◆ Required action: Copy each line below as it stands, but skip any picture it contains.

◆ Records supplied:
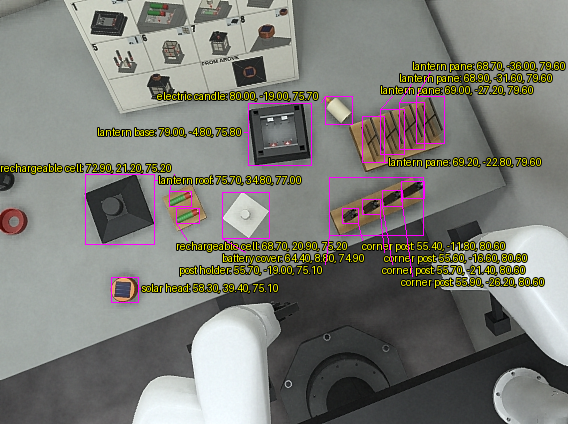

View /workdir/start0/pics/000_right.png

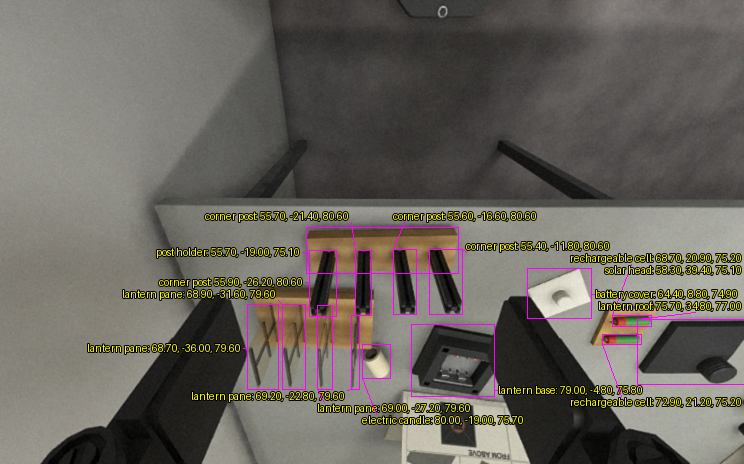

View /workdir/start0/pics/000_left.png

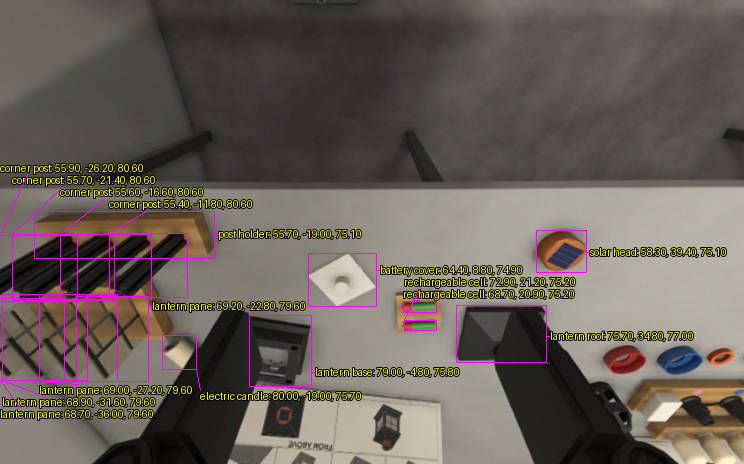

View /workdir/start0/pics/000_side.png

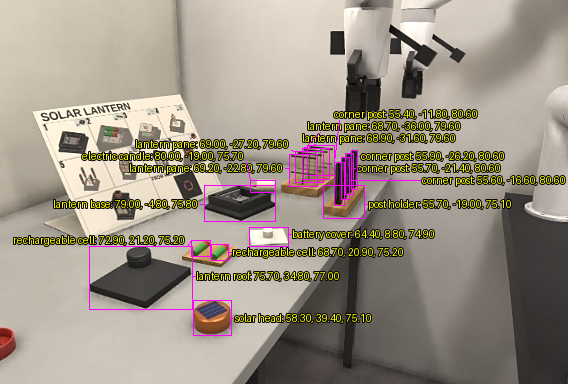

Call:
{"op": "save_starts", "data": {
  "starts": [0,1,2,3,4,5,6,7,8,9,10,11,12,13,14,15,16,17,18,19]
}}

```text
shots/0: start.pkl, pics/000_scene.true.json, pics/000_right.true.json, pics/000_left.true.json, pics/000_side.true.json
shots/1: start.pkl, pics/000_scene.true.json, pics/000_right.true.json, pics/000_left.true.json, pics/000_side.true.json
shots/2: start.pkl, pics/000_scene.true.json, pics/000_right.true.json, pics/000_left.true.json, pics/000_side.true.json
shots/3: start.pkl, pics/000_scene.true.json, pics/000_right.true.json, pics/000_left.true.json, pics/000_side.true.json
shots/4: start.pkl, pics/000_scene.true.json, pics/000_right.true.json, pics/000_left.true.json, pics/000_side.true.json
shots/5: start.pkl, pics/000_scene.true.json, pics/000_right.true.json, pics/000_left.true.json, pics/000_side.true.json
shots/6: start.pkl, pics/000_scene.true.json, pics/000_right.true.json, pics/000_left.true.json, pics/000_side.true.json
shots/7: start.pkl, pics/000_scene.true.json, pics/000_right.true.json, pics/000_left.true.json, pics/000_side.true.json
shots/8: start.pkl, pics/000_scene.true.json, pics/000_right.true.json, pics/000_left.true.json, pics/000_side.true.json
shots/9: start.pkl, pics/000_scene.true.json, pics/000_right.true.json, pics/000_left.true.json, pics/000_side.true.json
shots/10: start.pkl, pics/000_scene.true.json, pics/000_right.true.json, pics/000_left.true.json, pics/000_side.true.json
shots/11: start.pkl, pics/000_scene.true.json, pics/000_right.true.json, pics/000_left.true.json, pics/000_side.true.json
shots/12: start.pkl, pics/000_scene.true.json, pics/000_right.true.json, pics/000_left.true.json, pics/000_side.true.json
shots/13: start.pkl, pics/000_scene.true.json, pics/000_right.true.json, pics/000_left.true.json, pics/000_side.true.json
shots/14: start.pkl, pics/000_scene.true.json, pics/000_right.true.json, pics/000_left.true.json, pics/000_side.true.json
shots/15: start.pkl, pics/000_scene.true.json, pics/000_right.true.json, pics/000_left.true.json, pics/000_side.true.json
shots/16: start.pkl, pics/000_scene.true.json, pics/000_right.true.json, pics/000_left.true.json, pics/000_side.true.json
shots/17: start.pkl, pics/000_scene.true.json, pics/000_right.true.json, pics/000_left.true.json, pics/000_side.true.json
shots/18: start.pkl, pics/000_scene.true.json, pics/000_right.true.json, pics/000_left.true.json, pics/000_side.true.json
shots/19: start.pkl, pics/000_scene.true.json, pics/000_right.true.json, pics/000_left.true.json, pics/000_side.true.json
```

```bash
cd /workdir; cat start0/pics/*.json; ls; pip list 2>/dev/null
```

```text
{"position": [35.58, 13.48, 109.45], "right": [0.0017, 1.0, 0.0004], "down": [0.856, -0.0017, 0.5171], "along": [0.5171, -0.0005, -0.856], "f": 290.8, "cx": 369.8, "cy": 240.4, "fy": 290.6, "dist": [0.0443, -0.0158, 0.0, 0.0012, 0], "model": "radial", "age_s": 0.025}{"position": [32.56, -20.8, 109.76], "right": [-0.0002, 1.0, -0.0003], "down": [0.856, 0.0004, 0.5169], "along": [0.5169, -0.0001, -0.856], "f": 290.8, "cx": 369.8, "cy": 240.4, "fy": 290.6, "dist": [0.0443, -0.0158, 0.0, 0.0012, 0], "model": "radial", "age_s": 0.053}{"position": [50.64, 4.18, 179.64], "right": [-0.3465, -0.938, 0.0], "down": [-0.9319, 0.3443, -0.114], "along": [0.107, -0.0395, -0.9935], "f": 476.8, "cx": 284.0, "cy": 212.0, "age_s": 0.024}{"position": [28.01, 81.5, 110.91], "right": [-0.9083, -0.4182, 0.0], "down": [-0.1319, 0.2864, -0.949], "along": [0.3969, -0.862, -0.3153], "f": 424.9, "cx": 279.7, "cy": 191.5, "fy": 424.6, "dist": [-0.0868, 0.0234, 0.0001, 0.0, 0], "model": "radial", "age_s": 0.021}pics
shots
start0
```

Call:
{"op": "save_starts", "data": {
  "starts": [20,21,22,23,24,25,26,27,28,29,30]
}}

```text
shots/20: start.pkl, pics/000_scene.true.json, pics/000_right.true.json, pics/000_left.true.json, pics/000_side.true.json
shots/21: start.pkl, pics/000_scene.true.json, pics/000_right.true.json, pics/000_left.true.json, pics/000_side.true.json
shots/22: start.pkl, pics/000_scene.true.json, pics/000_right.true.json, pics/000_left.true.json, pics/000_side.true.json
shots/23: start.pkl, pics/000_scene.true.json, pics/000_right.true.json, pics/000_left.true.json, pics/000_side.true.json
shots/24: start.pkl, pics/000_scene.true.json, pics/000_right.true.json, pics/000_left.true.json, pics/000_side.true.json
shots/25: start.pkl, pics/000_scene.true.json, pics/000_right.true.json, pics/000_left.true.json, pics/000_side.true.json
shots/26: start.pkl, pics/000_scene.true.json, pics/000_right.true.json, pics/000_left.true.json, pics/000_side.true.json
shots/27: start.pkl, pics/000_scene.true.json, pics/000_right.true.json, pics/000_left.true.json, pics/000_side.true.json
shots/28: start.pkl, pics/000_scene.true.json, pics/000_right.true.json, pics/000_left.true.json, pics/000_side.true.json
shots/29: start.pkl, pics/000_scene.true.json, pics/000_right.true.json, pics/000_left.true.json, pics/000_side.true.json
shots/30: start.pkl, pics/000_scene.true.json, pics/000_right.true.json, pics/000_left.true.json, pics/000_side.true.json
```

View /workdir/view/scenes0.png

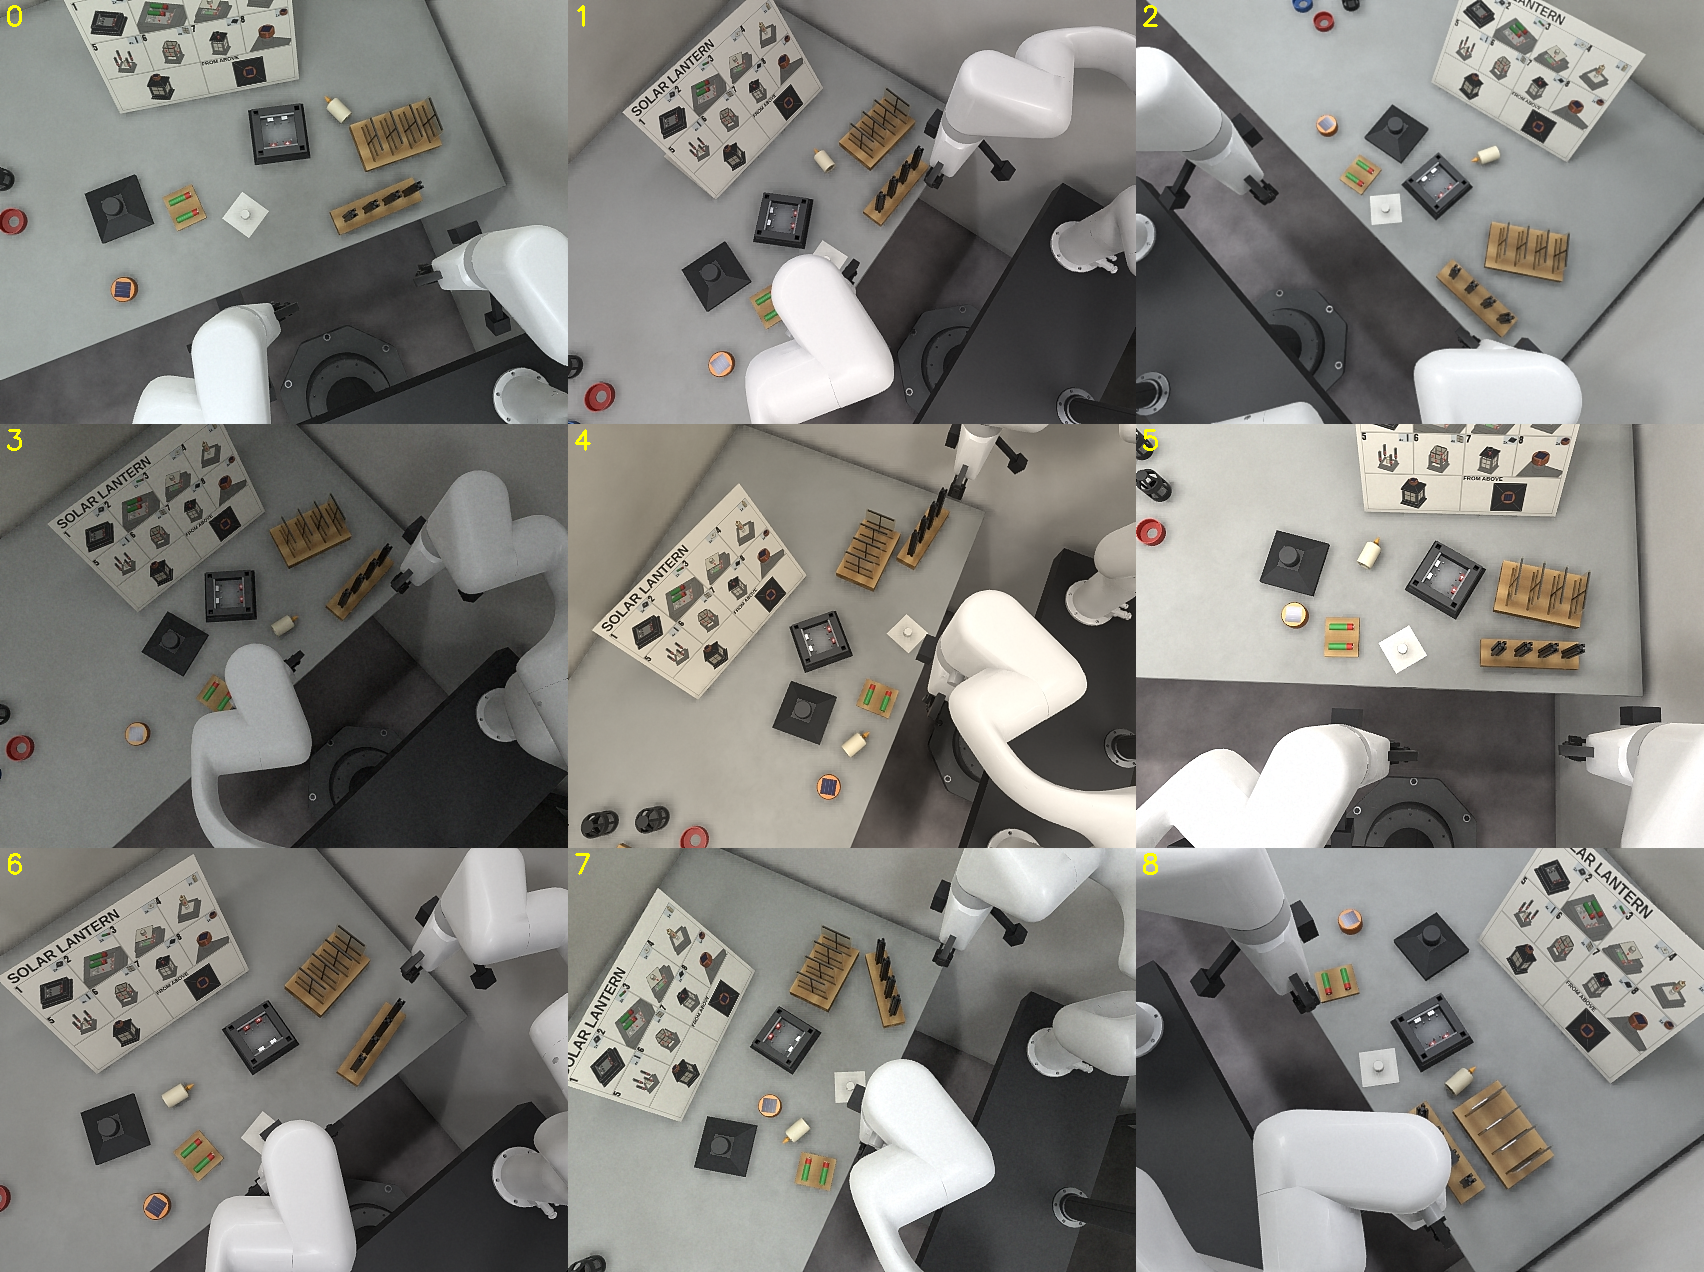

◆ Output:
View /workdir/start0/pics/000_right.png


View /workdir/start0/pics/000_left.png


View /workdir/start0/pics/000_side.png


Call:
{"op": "save_starts", "data": {
  "starts": [0,1,2,3,4,5,6,7,8,9,10,11,12,13,14,15,16,17,18,19]
}}

```text
shots/0: start.pkl, pics/000_scene.true.json, pics/000_right.true.json, pics/000_left.true.json, pics/000_side.true.json
shots/1: start.pkl, pics/000_scene.true.json, pics/000_right.true.json, pics/000_left.true.json, pics/000_side.true.json
shots/2: start.pkl, pics/000_scene.true.json, pics/000_right.true.json, pics/000_left.true.json, pics/000_side.true.json
shots/3: start.pkl, pics/000_scene.true.json, pics/000_right.true.json, pics/000_left.true.json, pics/000_side.true.json
shots/4: start.pkl, pics/000_scene.true.json, pics/000_right.true.json, pics/000_left.true.json, pics/000_side.true.json
shots/5: start.pkl, pics/000_scene.true.json, pics/000_right.true.json, pics/000_left.true.json, pics/000_side.true.json
shots/6: start.pkl, pics/000_scene.true.json, pics/000_right.true.json, pics/000_left.true.json, pics/000_side.true.json
shots/7: start.pkl, pics/000_scene.true.json, pics/000_right.true.json, pics/000_left.true.json, pics/000_side.true.json
shots/8: start.pkl, pics/000_scene.true.json, pics/000_right.true.json, pics/000_left.true.json, pics/000_side.true.json
shots/9: start.pkl, pics/000_scene.true.json, pics/000_right.true.json, pics/000_left.true.json, pics/000_side.true.json
shots/10: start.pkl, pics/000_scene.true.json, pics/000_right.true.json, pics/000_left.true.json, pics/000_side.true.json
shots/11: start.pkl, pics/000_scene.true.json, pics/000_right.true.json, pics/000_left.true.json, pics/000_side.true.json
shots/12: start.pkl, pics/000_scene.true.json, pics/000_right.true.json, pics/000_left.true.json, pics/000_side.true.json
shots/13: start.pkl, pics/000_scene.true.json, pics/000_right.true.json, pics/000_left.true.json, pics/000_side.true.json
shots/14: start.pkl, pics/000_scene.true.json, pics/000_right.true.json, pics/000_left.true.json, pics/000_side.true.json
shots/15: start.pkl, pics/000_scene.true.json, pics/000_right.true.json, pics/000_left.true.json, pics/000_side.true.json
shots/16: start.pkl, pics/000_scene.true.json, pics/000_right.true.json, pics/000_left.true.json, pics/000_side.true.json
shots/17: start.pkl, pics/000_scene.true.json, pics/000_right.true.json, pics/000_left.true.json, pics/000_side.true.json
shots/18: start.pkl, pics/000_scene.true.json, pics/000_right.true.json, pics/000_left.true.json, pics/000_side.true.json
shots/19: start.pkl, pics/000_scene.true.json, pics/000_right.true.json, pics/000_left.true.json, pics/000_side.true.json
```

```bash
cd /workdir; cat start0/pics/*.json; ls; pip list 2>/dev/null
```

```text
{"position": [35.58, 13.48, 109.45], "right": [0.0017, 1.0, 0.0004], "down": [0.856, -0.0017, 0.5171], "along": [0.5171, -0.0005, -0.856], "f": 290.8, "cx": 369.8, "cy": 240.4, "fy": 290.6, "dist": [0.0443, -0.0158, 0.0, 0.0012, 0], "model": "radial", "age_s": 0.025}{"position": [32.56, -20.8, 109.76], "right": [-0.0002, 1.0, -0.0003], "down": [0.856, 0.0004, 0.5169], "along": [0.5169, -0.0001, -0.856], "f": 290.8, "cx": 369.8, "cy": 240.4, "fy": 290.6, "dist": [0.0443, -0.0158, 0.0, 0.0012, 0], "model": "radial", "age_s": 0.053}{"position": [50.64, 4.18, 179.64], "right": [-0.3465, -0.938, 0.0], "down": [-0.9319, 0.3443, -0.114], "along": [0.107, -0.0395, -0.9935], "f": 476.8, "cx": 284.0, "cy": 212.0, "age_s": 0.024}{"position": [28.01, 81.5, 110.91], "right": [-0.9083, -0.4182, 0.0], "down": [-0.1319, 0.2864, -0.949], "along": [0.3969, -0.862, -0.3153], "f": 424.9, "cx": 279.7, "cy": 191.5, "fy": 424.6, "dist": [-0.0868, 0.0234, 0.0001, 0.0, 0], "model": "radial", "age_s": 0.021}pics
shots
start0
```

Call:
{"op": "save_starts", "data": {
  "starts": [20,21,22,23,24,25,26,27,28,29,30]
}}

```text
shots/20: start.pkl, pics/000_scene.true.json, pics/000_right.true.json, pics/000_left.true.json, pics/000_side.true.json
shots/21: start.pkl, pics/000_scene.true.json, pics/000_right.true.json, pics/000_left.true.json, pics/000_side.true.json
shots/22: start.pkl, pics/000_scene.true.json, pics/000_right.true.json, pics/000_left.true.json, pics/000_side.true.json
shots/23: start.pkl, pics/000_scene.true.json, pics/000_right.true.json, pics/000_left.true.json, pics/000_side.true.json
shots/24: start.pkl, pics/000_scene.true.json, pics/000_right.true.json, pics/000_left.true.json, pics/000_side.true.json
shots/25: start.pkl, pics/000_scene.true.json, pics/000_right.true.json, pics/000_left.true.json, pics/000_side.true.json
shots/26: start.pkl, pics/000_scene.true.json, pics/000_right.true.json, pics/000_left.true.json, pics/000_side.true.json
shots/27: start.pkl, pics/000_scene.true.json, pics/000_right.true.json, pics/000_left.true.json, pics/000_side.true.json
shots/28: start.pkl, pics/000_scene.true.json, pics/000_right.true.json, pics/000_left.true.json, pics/000_side.true.json
shots/29: start.pkl, pics/000_scene.true.json, pics/000_right.true.json, pics/000_left.true.json, pics/000_side.true.json
shots/30: start.pkl, pics/000_scene.true.json, pics/000_right.true.json, pics/000_left.true.json, pics/000_side.true.json
```

View /workdir/view/scenes0.png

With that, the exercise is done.